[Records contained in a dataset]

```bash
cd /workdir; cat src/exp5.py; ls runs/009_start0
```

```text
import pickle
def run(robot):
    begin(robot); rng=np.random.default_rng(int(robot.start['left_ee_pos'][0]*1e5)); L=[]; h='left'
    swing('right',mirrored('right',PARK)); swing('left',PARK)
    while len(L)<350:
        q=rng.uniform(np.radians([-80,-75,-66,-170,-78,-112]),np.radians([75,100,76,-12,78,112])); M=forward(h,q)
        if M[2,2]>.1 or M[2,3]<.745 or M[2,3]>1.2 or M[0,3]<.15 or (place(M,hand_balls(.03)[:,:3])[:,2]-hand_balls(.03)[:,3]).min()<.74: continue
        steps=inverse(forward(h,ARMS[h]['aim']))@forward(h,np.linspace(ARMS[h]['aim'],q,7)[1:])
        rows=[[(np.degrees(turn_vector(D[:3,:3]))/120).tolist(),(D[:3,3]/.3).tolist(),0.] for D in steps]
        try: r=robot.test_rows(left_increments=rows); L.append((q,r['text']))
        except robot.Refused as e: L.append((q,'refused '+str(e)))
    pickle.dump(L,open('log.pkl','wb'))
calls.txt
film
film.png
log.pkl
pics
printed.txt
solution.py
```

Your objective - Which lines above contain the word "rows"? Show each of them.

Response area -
        rows=[[(np.degrees(turn_vector(D[:3,:3]))/120).tolist(),(D[:3,3]/.3).tolist(),0.] for D in steps]
        try: r=robot.test_rows(left_increments=rows); L.append((q,r['text']))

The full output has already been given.